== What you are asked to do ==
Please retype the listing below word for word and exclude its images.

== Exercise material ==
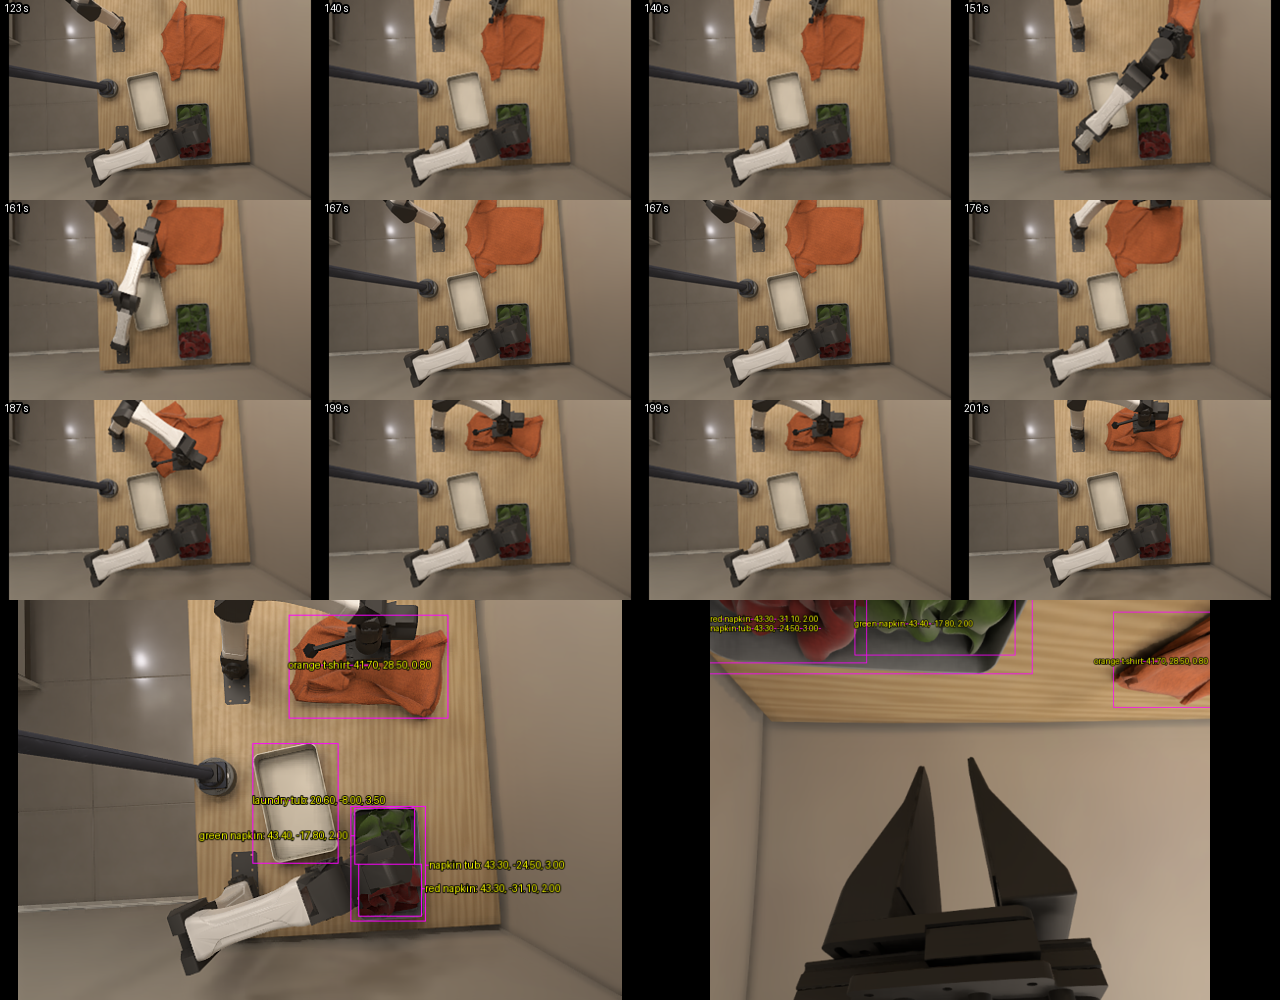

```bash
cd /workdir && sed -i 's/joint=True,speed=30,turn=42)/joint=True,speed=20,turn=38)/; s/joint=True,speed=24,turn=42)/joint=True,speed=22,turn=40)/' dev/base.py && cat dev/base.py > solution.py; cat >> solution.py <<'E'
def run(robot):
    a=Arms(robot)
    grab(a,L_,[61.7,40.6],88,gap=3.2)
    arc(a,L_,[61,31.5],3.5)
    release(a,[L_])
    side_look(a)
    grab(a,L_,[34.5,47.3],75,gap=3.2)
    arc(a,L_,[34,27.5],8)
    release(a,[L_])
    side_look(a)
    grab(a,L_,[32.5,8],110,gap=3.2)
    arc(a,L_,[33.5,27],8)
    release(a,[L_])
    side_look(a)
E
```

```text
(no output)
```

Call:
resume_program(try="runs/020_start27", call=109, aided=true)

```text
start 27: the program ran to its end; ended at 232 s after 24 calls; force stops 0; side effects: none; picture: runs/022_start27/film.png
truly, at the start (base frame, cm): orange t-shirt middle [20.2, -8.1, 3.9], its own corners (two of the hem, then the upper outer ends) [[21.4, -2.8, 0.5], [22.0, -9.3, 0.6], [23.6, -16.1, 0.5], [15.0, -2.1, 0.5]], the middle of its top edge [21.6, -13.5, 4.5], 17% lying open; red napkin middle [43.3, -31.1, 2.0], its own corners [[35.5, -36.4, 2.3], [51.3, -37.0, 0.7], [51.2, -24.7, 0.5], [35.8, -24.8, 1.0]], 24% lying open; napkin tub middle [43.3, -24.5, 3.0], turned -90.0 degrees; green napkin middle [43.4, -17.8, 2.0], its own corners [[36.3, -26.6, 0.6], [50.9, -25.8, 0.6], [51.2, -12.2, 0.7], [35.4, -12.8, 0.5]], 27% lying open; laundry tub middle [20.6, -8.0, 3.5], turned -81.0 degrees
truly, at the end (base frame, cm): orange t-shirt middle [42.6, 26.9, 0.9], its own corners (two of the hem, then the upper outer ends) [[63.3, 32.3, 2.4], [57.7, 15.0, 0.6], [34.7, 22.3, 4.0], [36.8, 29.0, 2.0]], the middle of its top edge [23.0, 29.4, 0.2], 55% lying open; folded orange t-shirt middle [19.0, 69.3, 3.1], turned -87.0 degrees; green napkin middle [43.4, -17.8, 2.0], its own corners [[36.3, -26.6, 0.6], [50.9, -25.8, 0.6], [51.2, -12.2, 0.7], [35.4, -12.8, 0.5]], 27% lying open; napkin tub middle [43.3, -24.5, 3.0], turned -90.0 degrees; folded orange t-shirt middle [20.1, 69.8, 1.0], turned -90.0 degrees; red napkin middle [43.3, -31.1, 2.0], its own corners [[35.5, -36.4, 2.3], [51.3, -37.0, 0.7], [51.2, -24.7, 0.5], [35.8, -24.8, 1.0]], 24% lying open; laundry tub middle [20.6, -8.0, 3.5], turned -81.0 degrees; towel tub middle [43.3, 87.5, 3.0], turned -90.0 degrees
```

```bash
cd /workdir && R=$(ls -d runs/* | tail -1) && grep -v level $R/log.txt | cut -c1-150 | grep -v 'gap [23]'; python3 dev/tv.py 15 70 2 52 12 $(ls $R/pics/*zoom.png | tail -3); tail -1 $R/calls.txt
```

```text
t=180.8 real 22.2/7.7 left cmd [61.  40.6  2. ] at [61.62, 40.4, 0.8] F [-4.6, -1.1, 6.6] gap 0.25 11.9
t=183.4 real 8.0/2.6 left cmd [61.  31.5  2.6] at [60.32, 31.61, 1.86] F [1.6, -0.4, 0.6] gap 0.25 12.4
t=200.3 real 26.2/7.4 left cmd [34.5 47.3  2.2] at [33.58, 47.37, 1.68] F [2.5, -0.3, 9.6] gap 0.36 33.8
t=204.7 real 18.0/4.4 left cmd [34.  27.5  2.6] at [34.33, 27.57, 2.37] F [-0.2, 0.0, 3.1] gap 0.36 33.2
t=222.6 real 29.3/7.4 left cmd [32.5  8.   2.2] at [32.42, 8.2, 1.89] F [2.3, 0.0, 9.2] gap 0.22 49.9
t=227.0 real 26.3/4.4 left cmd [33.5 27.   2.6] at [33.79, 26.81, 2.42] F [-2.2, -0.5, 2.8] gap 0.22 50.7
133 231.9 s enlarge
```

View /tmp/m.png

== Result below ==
```bash
cd /workdir && sed -i 's/joint=True,speed=30,turn=42)/joint=True,speed=20,turn=38)/; s/joint=True,speed=24,turn=42)/joint=True,speed=22,turn=40)/' dev/base.py && cat dev/base.py > solution.py; cat >> solution.py <<'E'
def run(robot):
    a=Arms(robot)
    grab(a,L_,[61.7,40.6],88,gap=3.2)
    arc(a,L_,[61,31.5],3.5)
    release(a,[L_])
    side_look(a)
    grab(a,L_,[34.5,47.3],75,gap=3.2)
    arc(a,L_,[34,27.5],8)
    release(a,[L_])
    side_look(a)
    grab(a,L_,[32.5,8],110,gap=3.2)
    arc(a,L_,[33.5,27],8)
    release(a,[L_])
    side_look(a)
E
```

```text
(no output)
```

Call:
resume_program(try="runs/020_start27", call=109, aided=true)

```text
start 27: the program ran to its end; ended at 232 s after 24 calls; force stops 0; side effects: none; picture: runs/022_start27/film.png
truly, at the start (base frame, cm): orange t-shirt middle [20.2, -8.1, 3.9], its own corners (two of the hem, then the upper outer ends) [[21.4, -2.8, 0.5], [22.0, -9.3, 0.6], [23.6, -16.1, 0.5], [15.0, -2.1, 0.5]], the middle of its top edge [21.6, -13.5, 4.5], 17% lying open; red napkin middle [43.3, -31.1, 2.0], its own corners [[35.5, -36.4, 2.3], [51.3, -37.0, 0.7], [51.2, -24.7, 0.5], [35.8, -24.8, 1.0]], 24% lying open; napkin tub middle [43.3, -24.5, 3.0], turned -90.0 degrees; green napkin middle [43.4, -17.8, 2.0], its own corners [[36.3, -26.6, 0.6], [50.9, -25.8, 0.6], [51.2, -12.2, 0.7], [35.4, -12.8, 0.5]], 27% lying open; laundry tub middle [20.6, -8.0, 3.5], turned -81.0 degrees
truly, at the end (base frame, cm): orange t-shirt middle [42.6, 26.9, 0.9], its own corners (two of the hem, then the upper outer ends) [[63.3, 32.3, 2.4], [57.7, 15.0, 0.6], [34.7, 22.3, 4.0], [36.8, 29.0, 2.0]], the middle of its top edge [23.0, 29.4, 0.2], 55% lying open; folded orange t-shirt middle [19.0, 69.3, 3.1], turned -87.0 degrees; green napkin middle [43.4, -17.8, 2.0], its own corners [[36.3, -26.6, 0.6], [50.9, -25.8, 0.6], [51.2, -12.2, 0.7], [35.4, -12.8, 0.5]], 27% lying open; napkin tub middle [43.3, -24.5, 3.0], turned -90.0 degrees; folded orange t-shirt middle [20.1, 69.8, 1.0], turned -90.0 degrees; red napkin middle [43.3, -31.1, 2.0], its own corners [[35.5, -36.4, 2.3], [51.3, -37.0, 0.7], [51.2, -24.7, 0.5], [35.8, -24.8, 1.0]], 24% lying open; laundry tub middle [20.6, -8.0, 3.5], turned -81.0 degrees; towel tub middle [43.3, 87.5, 3.0], turned -90.0 degrees
```

```bash
cd /workdir && R=$(ls -d runs/* | tail -1) && grep -v level $R/log.txt | cut -c1-150 | grep -v 'gap [23]'; python3 dev/tv.py 15 70 2 52 12 $(ls $R/pics/*zoom.png | tail -3); tail -1 $R/calls.txt
```

```text
t=180.8 real 22.2/7.7 left cmd [61.  40.6  2. ] at [61.62, 40.4, 0.8] F [-4.6, -1.1, 6.6] gap 0.25 11.9
t=183.4 real 8.0/2.6 left cmd [61.  31.5  2.6] at [60.32, 31.61, 1.86] F [1.6, -0.4, 0.6] gap 0.25 12.4
t=200.3 real 26.2/7.4 left cmd [34.5 47.3  2.2] at [33.58, 47.37, 1.68] F [2.5, -0.3, 9.6] gap 0.36 33.8
t=204.7 real 18.0/4.4 left cmd [34.  27.5  2.6] at [34.33, 27.57, 2.37] F [-0.2, 0.0, 3.1] gap 0.36 33.2
t=222.6 real 29.3/7.4 left cmd [32.5  8.   2.2] at [32.42, 8.2, 1.89] F [2.3, 0.0, 9.2] gap 0.22 49.9
t=227.0 real 26.3/4.4 left cmd [33.5 27.   2.6] at [33.79, 26.81, 2.42] F [-2.2, -0.5, 2.8] gap 0.22 50.7
133 231.9 s enlarge
```

View /tmp/m.png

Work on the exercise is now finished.